Adaptation: The ability to change over time in response to the environment. This ability is fundamental to the process of evolution and is determined by the organism's heredity, diet, and external factors.
Response to stimuli: A response can take many forms, from the contraction of a unicellular organism to external chemicals, to complex reactions involving all the senses of multicellular organisms. A response is often expressed by motion; for example, the leaves of a plant turning toward the sun (phototropism), and chemotaxis.
Reproduction: The ability to produce new individual organisms, either asexually from a single parent organism, or sexually from two parent organisms.[41][42] or "with an error rate below the sustainability threshold."[42]




So, now that we have established that parameters for what constitutes a living thing, do any of these apply to the stimulus of "reality".

Reality is static. Changes in the perception of reality are just that, a change in the viewers perception, not in reality. A pair of blue scissors will ALWAYS be blue, based on the science of reflected and absorbed light of various wavelengths.  Any other color perceived by a viewer signifies a change in their processing of the stimulus, not a change in the stimulus itself.

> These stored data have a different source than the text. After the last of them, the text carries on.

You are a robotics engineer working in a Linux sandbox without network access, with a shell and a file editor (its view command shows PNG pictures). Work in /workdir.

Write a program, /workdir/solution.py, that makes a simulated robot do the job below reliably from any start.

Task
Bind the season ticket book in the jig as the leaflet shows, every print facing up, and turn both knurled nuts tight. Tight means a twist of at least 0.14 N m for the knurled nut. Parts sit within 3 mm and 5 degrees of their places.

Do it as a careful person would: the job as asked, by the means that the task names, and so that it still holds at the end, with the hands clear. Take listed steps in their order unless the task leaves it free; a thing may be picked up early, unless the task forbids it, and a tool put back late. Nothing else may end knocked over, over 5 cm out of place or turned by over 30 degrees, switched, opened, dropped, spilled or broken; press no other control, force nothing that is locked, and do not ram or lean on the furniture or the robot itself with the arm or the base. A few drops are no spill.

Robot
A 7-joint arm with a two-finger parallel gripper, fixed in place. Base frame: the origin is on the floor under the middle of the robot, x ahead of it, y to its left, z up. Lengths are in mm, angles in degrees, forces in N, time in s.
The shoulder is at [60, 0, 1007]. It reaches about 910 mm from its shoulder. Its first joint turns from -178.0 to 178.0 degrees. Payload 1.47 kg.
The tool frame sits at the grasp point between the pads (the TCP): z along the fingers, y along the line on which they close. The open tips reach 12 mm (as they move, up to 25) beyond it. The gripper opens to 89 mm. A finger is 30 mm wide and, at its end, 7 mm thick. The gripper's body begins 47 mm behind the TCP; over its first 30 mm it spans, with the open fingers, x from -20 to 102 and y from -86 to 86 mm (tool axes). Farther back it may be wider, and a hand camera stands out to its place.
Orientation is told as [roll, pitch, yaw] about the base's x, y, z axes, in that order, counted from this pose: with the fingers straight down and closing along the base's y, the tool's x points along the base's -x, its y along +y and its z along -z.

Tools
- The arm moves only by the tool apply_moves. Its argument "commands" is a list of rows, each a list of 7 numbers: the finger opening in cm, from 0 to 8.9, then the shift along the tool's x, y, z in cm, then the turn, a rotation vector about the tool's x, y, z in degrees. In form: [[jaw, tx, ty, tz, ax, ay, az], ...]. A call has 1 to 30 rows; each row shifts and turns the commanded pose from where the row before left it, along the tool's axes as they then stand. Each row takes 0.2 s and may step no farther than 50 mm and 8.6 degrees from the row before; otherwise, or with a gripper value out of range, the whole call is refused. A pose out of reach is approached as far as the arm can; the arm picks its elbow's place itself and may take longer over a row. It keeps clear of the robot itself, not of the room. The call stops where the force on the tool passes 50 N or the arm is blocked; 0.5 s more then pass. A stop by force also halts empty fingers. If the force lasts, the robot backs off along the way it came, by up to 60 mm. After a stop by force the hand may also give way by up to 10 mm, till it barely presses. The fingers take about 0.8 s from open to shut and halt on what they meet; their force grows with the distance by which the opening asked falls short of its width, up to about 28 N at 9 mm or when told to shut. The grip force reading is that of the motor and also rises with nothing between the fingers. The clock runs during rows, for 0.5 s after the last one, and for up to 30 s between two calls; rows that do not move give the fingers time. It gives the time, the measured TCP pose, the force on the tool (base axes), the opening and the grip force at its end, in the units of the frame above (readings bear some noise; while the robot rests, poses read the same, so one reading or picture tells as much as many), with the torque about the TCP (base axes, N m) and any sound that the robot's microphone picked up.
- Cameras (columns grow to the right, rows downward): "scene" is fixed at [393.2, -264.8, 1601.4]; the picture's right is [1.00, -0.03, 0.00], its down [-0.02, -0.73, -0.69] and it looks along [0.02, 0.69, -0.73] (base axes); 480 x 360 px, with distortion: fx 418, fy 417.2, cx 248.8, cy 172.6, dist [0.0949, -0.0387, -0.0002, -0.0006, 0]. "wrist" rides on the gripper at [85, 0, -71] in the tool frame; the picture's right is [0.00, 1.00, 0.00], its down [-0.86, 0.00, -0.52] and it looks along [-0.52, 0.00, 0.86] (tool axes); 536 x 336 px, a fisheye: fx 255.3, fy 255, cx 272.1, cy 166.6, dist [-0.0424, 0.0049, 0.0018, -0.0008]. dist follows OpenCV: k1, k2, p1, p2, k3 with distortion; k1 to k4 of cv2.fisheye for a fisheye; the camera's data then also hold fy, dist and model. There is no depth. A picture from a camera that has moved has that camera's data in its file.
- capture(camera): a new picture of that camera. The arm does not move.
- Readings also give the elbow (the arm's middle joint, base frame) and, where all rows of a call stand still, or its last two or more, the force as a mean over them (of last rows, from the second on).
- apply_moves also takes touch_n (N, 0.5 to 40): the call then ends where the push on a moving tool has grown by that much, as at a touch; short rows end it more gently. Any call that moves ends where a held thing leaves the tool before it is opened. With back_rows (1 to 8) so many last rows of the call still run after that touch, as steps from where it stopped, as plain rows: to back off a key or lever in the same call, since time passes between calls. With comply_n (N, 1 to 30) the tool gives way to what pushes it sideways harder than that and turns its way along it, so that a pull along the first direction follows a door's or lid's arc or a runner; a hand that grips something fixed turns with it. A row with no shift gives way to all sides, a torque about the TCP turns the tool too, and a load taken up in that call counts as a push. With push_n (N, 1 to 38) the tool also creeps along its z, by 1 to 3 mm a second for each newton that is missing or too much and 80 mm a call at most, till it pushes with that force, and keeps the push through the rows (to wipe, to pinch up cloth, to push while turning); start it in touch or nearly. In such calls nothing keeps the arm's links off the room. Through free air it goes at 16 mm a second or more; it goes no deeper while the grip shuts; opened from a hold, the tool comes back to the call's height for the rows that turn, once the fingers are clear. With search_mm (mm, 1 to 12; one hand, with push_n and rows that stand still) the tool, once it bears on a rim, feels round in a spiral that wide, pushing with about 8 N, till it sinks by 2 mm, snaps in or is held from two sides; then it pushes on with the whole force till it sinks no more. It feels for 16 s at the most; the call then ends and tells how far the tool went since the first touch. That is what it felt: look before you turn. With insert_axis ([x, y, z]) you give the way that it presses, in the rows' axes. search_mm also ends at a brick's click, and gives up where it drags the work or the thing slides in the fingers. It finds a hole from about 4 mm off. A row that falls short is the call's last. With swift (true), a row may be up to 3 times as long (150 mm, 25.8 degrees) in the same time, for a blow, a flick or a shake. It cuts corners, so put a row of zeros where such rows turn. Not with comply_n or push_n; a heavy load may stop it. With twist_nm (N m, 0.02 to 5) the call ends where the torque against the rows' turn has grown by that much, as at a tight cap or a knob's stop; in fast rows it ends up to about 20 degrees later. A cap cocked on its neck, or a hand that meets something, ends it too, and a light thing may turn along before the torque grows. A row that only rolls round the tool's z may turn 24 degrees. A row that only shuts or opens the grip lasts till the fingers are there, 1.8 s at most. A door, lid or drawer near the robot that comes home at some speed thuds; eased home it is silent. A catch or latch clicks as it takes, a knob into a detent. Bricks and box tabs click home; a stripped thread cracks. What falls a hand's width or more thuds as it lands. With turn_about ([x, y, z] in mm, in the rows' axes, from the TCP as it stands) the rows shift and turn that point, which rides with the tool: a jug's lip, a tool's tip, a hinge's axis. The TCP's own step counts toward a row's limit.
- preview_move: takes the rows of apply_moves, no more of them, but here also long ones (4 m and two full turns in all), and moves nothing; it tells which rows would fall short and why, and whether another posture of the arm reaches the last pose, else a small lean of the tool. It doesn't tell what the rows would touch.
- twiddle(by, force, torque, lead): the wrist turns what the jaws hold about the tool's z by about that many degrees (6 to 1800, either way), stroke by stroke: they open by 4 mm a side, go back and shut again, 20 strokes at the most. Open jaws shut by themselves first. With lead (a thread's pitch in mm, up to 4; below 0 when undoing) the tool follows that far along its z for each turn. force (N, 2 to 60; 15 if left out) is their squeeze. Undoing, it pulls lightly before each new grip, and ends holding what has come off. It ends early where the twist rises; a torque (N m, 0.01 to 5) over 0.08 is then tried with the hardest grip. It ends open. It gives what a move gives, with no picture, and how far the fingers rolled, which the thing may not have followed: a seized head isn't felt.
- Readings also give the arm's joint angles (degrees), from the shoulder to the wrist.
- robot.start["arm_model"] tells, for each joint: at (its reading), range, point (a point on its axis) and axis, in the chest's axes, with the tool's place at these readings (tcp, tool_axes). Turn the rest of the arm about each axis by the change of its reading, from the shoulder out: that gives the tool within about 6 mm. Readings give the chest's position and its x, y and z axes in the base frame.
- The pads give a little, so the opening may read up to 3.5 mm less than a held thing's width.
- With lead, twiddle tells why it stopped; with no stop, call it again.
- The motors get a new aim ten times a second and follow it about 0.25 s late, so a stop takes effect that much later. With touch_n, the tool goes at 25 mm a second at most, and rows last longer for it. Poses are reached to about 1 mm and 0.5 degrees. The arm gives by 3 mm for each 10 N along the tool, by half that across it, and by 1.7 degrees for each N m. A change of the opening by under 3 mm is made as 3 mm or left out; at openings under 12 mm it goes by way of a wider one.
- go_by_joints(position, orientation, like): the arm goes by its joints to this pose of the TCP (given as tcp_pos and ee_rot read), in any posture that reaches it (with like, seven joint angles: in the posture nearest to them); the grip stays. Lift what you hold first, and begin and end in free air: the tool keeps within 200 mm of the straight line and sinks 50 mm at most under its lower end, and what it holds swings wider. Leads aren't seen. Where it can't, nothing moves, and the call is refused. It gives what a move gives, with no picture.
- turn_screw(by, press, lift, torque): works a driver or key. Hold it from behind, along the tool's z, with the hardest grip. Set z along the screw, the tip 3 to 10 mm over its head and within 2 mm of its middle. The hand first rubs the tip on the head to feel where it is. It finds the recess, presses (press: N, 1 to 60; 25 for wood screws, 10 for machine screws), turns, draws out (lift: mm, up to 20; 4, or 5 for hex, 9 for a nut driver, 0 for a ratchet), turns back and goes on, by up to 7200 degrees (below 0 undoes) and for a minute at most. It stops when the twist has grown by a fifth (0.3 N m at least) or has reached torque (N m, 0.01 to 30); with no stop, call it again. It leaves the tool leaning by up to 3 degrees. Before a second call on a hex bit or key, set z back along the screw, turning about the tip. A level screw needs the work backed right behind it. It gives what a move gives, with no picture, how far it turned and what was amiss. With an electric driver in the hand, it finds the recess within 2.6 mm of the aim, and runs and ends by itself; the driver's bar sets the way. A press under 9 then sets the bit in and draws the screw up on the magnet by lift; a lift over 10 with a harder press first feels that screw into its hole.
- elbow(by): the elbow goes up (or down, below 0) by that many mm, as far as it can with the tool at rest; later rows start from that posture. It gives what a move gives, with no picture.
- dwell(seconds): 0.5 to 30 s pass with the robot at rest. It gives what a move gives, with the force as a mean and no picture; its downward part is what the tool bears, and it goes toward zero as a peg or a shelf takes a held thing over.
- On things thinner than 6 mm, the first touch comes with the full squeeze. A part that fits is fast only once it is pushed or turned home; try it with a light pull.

1. Homeostasis - no. reality does not have any control over itself, therefore it cannot have homeostasis. it does not seek to maintain any sort of biological balance of function.

2. Organization. Nope. It is not composed of cells, in fact, it has no concrete composition.

3. Metabolism.  Reality does not metabolize or create energy.

4. Growth. reality is static. it doesn't grow or shrink, only our perception of it and our awareness of it's individual components.

5.


I could go on to do all 7, but there's no point. If it fails to meet the criteria for one it fails them all. 


Reality is not alive. /thread.

I stated all this many posts ago and we have since moved on to discussing the relationship between ourselves, our minds, the universe, reality, and energy.